IHS' 29th Executive Conference, CERA Week 2010, took place last week in Houston, Texas. The Conference is a forum that offers insight to the energy future.  This year U.S. Secretary of Energy Steven Chu and Lawrence Summers, Assistant to the President for Economic Policy and Director of the National Economic Council, were keynote speakers.  Reports coming out of the conference are encouraging for natural gas. 

Secretary Chu talked about the promise of natural gas, which can be used for power generation.  He discussed the role of natural gas because it burns cleaner than coal and can be used as a bridge fuel that can play a role in the transition to other fuels in the future. White House Economics Advisor Lawrence Summers also acknowledged the role natural gas should play in future energy policy commenting on the remarkable opportunities created by all the natural gas that was not available five years ago.

At the Conference IHS Cambridge Energy Research Associates presented a special report titled "Fueling North America's Energy Future."  Key Findings in the special report include:

  • North American discovered natural gas resources have increased by more than 1,800 trillion cubic feet (Tcf) over the past three years, bringing the total natural gas resource base to more than 3,000 Tcf, a level that could supply current consumption for well over 100 years
  • Development of this expanded resource may be able to meet significantly increased levels of demand without significant increases in prices.
  • Domestic natural gas supplies reduce the need for LNG imports into North America-which become a matter of choice rather than necessity.
  • Natural gas has a lower carbon footprint-about half that of coal-and results in negligible emissions of sulfur dioxide (SO2), nitrogen oxides (NOx), mercury, and particulates in contrast to other fossil fuels.
  • The newfound expansion of unconventional gas, combined with the expansion of LNG import facilities in the United States and Canada and increased storage, has introduced new supply shock absorbers to respond to disruptions and market imbalances.
  • The major source for rapid growth in natural gas demand is the electric power sector. Power demand growth is extremely likely as new uses for electricity (possibly including electric vehicles) overcome the effects of energy efficiency and conservation.
  • Much of any electricity demand growth will be met by gas-fired generation. Natural gas demand from the US power sector could grow from roughly 19 Bcf per day today to as much as 35 Bcf per day by 2030.
  • Natural gas-fired power plants have cost, timing, and emissions advantages compared to coal-fired plants. However, natural gas use for power generation over the long term depends on how strict GHG emissions targets will be and how other competing or complementary technologies (nuclear, CCS, and renewables) develop over time.
  • LNG exports from either British Columbia or Alaska (already an LNG exporter) may be competitive into high priced oil-linked Asian markets, but significant exports from the US Lower 48 are problematic.
  • The abundance of new natural gas will increase the share of natural gas-fired generation in the North American power sector.
  • It will expand the role of natural gas-fired generation technologies to back up renewable power resources-a new role for natural gas.
  • Natural gas-fired generation consumed 3 Bcf per day more natural gas in 2009 than in 2008 when adjusted for the impact of the Great Recession.
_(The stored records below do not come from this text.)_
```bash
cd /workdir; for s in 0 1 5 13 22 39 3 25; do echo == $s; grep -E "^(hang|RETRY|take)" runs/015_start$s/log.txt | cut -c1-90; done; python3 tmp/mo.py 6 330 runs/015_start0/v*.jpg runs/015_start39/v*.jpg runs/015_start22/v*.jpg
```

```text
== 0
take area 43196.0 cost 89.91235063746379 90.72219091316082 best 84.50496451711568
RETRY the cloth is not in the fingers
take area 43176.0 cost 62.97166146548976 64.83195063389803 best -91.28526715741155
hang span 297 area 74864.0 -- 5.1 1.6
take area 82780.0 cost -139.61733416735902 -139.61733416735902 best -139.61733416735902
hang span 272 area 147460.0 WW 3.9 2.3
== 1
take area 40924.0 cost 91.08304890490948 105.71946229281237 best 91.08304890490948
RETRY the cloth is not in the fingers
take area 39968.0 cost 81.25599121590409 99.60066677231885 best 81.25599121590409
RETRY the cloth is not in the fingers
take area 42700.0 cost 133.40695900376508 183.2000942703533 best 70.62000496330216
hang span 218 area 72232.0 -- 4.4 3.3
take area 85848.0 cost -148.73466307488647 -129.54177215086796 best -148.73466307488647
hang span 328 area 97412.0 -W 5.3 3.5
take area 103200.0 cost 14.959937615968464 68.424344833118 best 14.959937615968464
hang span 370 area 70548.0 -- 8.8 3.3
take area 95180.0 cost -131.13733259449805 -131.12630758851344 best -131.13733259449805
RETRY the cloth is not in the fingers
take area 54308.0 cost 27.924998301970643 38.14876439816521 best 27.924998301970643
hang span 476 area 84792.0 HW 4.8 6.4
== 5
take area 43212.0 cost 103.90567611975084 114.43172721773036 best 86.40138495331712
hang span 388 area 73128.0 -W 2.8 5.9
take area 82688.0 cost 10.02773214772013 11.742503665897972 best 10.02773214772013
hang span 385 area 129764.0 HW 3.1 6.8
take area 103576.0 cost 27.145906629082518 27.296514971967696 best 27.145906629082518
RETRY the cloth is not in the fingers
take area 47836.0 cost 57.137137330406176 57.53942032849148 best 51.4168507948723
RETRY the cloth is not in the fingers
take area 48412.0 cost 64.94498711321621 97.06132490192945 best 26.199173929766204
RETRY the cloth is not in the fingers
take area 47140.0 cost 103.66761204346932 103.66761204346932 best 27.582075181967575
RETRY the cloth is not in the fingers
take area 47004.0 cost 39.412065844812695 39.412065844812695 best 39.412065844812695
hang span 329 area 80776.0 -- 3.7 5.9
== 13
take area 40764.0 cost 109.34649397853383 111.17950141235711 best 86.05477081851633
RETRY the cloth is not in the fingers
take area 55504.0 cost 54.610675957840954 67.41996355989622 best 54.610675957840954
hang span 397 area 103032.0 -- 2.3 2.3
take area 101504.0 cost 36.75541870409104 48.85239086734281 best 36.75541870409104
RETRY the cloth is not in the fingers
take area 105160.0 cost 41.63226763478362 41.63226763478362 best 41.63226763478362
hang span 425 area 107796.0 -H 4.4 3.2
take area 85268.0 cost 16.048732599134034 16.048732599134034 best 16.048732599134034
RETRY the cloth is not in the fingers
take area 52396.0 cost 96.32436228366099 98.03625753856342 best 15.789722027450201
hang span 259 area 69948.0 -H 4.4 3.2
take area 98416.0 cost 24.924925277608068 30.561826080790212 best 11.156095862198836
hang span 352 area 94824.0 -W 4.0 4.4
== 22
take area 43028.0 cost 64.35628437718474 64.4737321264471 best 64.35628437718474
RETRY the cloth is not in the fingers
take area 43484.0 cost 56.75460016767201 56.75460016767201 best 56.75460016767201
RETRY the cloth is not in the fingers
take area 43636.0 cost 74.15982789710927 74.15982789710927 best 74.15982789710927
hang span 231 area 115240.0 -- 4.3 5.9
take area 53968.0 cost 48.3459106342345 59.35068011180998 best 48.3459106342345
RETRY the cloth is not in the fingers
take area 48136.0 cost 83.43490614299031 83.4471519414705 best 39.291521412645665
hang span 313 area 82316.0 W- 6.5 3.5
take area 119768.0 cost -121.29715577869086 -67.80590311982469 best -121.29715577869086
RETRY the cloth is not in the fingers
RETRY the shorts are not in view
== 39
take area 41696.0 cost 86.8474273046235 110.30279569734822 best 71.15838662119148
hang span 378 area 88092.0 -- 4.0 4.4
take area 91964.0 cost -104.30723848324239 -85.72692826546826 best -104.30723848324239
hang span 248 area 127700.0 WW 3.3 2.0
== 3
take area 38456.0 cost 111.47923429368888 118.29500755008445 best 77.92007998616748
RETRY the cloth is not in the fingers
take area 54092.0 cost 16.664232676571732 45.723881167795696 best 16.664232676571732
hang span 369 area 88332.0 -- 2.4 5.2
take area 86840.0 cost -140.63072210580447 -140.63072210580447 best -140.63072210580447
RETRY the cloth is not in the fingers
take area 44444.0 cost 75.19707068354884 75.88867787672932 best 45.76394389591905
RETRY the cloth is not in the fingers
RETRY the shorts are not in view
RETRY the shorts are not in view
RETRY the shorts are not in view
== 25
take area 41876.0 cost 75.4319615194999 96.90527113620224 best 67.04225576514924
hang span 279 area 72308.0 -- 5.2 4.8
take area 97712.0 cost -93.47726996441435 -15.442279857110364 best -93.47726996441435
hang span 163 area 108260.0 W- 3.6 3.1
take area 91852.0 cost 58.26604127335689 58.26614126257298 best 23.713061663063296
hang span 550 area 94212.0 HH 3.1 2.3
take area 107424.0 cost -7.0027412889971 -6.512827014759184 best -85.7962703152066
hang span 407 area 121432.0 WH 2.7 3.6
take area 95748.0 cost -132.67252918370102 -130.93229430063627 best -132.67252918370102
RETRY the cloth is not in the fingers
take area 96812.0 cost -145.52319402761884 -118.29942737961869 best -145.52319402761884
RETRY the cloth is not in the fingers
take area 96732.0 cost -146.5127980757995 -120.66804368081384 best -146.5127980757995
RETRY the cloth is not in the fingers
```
Displacement of coal-fired generation contributed significantly to this number. But there is a limited pool of "spare" gas-fired capacity that prevents wholesale displacement of coal with natural gas.
  • In addition to this fuel switching, the power sector can reduce near-term CO2 emissions by replacing existing coal-fired plants with new gas-fired plants and converting existing coal fired plants to burning gas. This would require substantial investment and would result in growth of natural gas use. But power companies would be concerned about longer-term requirements to further reduce CO2, which would also affect gas-fired facilities.
  • The power industry has a multiple-decade planning horizon. If the goals include cutting carbon emissions substantially over the long term, such as the often-cited 80 percent reduction by midcentury, aggressive development and deployment of zero-carbon technologies, including nuclear and CCS, will need to take place today.

Alaska has 35 trillion cubic feet of identified gas reserves, with average estimates of another 227 tcf of technically recoverable undiscovered gas. Alaska's natural gas needs to be part of nation's energy policy for the future.

Sources:  IHSCERA.com and Houston Chronicle

Mapping Alaska

I am the Senior Project Engineer for the OFC and presented at the largest geospatial technology event for federal agencies, the Federal ESRI conference on February 19th. The session was Geoenabling Web Applications to Support Open Government and my presentation can be found here (PDF). As government strives to deliver greater transparency to the public, its web applications continue to incorporate more spatial intelligence. I focused on how GIS and geographic services bring richer, dynamic, and more collaborative mapping to government websites.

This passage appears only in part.